State Assembly Lawmakers Hold Statewide Call to Action, Urging Governor Hochul to Sign “Direct Pay” (A.250-A/S.1466) Bill for Ambulance and Emergency Medical Service Providers

Legislation would streamline the process for reimbursing ambulance service providers, remove unnecessary burdens from patients

Albany, NY – A coalition of Assembly lawmakers from across the state are holding a call to action, urging Governor Kathy Hochul to sign the “direct pay” legislation (A.250-A/S.1466) into law. The bill, which passed both the Senate and Assembly unanimously this past legislative session, will change the pay model for ambulance/EMS service providers so that they are reliably paid directly by health insurers. It will ensure ambulance/EMS service providers receive the critical resources needed to continue doing their jobs safely and effectively for patients across New York State.

Assemblyman Bill Magnarelli as prime sponsor of the bill since 2015 helped to organize these events with his colleagues and ambulance/EMS providers to bring attention to this critical issue.He is joined in Syracuse by Assemblyman Al Stirpe.

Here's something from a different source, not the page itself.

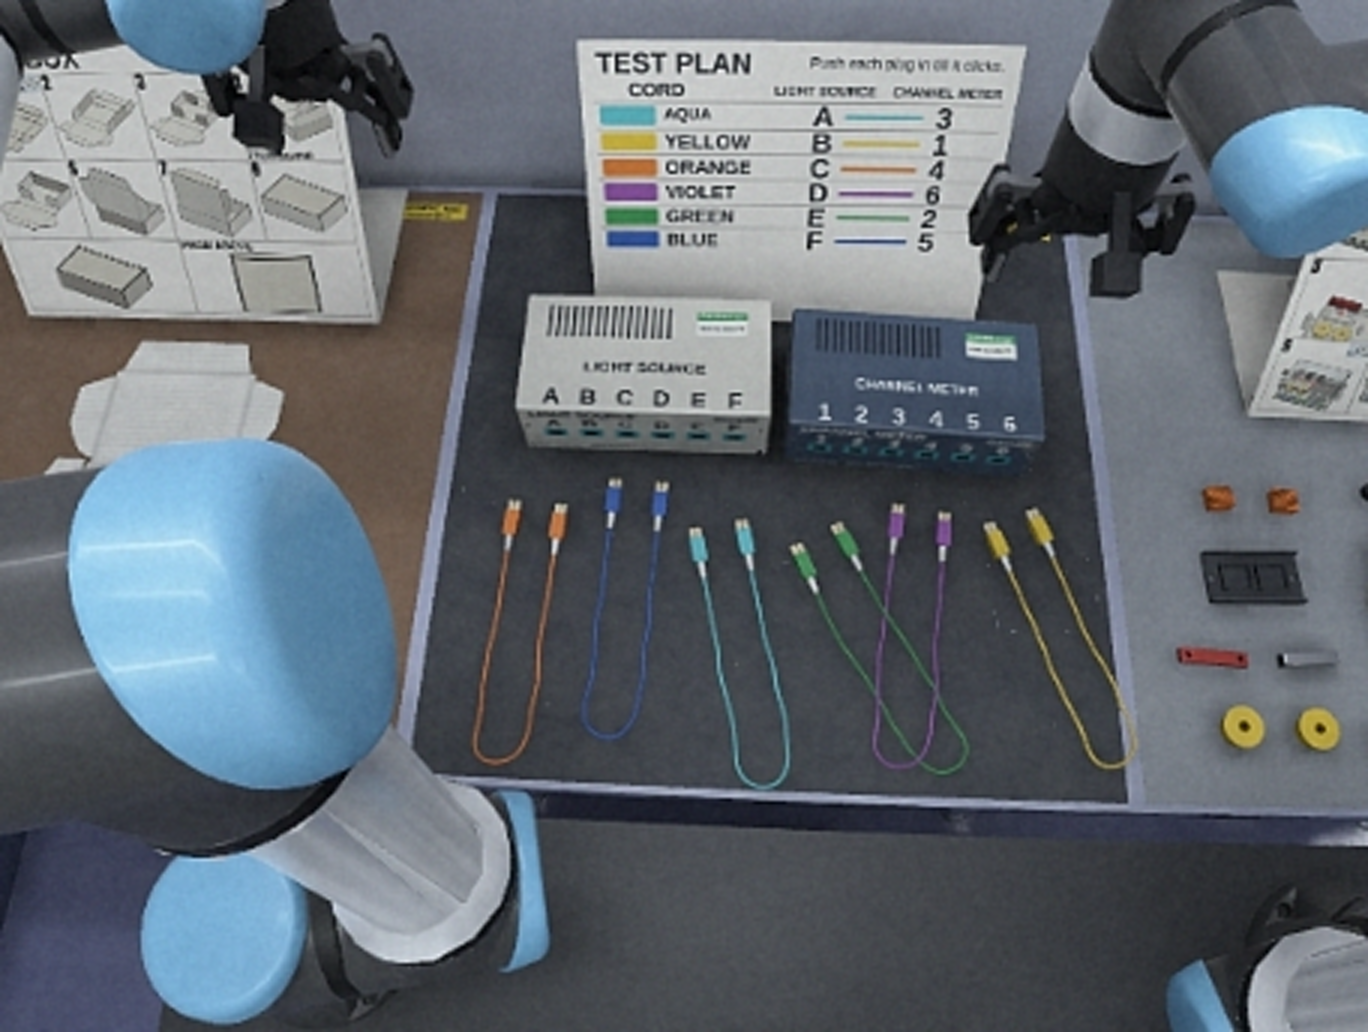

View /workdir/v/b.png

Joining Assemblyman Magnarelli in this call to action will be his colleagues hosting events in Binghamton (Assemblymember Donna Lupardo), Rochester (Assemblymembers Sarah Clark, Jen Lunsford, Harry Bronson, Demond Meeks), Utica (Assemblymember Marianne Buttenschon), and Albany (Assemblymembers John McDonald, Patricia Fahy).

“No longer will ambulance providers have to wonder if they will be paid for the services they are mandated to provide, nor will New Yorkers be held accountable for paying for out-of-network emergency medical services. This legislation will strengthen the Ambulance/EMS system and provide relief to patients during some of the most stressful situations. I am proud that my colleagues and I were able to end the legislative session with this measure approved. Now we strongly urge Governor Kathy Hochul to sign it into law,” said Assemblyman Bill Magnarelli (129th Assembly District – Syracuse, Towns of Geddes and Van Buren).

“Emergency ambulance medical service is critical pre-hospital care that is essential in our communities and should be rightfully compensated. We all saw the grueling and lifesaving service EMS provided during the pandemic, but they too were suffering. Their industry experienced extreme workforce shortages and discrepancies in reimbursement to ambulance service providers. Fair and direct reimbursement for these services is what these first responders are calling for and it is due time we have their backs and respond to their call for help. Thank you to Assemblymember Magnarelli and state Senator Breslin for spearheading this critical legislation; I’ve supported its passage in the Assembly and we need to ensure it is signed into law,” said Assemblyman Al Stirpe (127th Assembly District – Towns of Clay, Cicero, Manlius and Cazenovia)

“On behalf of the United New York Ambulance Network (UNYAN) and our over 40 members who provide vital ambulance services for the entire state, I ask Governor Kathy Hochul to sign this crucial legislation so that it becomes law. It will provide for a more efficient system in delivering the reimbursement to the providers who are entitled to it, strengthening the EMS system and ensuring better healthcare for all New Yorkers,” said Jeffrey Call, Chairperson of the United New York Ambulance Network.

“With numerous EMS agencies statewide facing financial challenges, the passage of Bill A.250-A would strengthen the sustainability of our vital services,” said Chris Cullen, Director of Operations of Greater Baldwinsville Ambulance Corps.

“The WAVES Board and staff strongly urge the Governor to sign S1446A/A250 direct pay legislation into law. It is crucial for the survival of EMS services, especially for the smaller organizations. Public Health emergencies, like Covid exemplified EMS as an essential service, the demand for ambulance service still remains high since the pandemic, these revenues are needed to continue providing essential services to our communities, “ said Eric Kehoe, AEMT-P, Executive Director, Western Area Volunteer Emergency services, Camillus and Minoa EMS 

“EMS providers maintain a high state of readiness so they can respond at a moment’s notice and render life-saving care to patients in their time of greatest need. The vast majority of EMS agencies across New York State do this without tax burden to the communities they serve. This legislation will aid in the long-term sustainability of New York's EMS systems by ensuring providers are paid directly by insurers. The legislation will also remove the economic burden on our patients and make emergency medical services more accessible,” said Mike Addario, Vice President of Operations for AMR’s New York State market.

Ambulance service providers are on the front lines, playing a vital role in public health and safety services across New York State. It is time health insurance companies pay providers what they are owed without burdening patients. The intent behind this legislation is simple – make accessing critical healthcare services easier for patients and essential workers.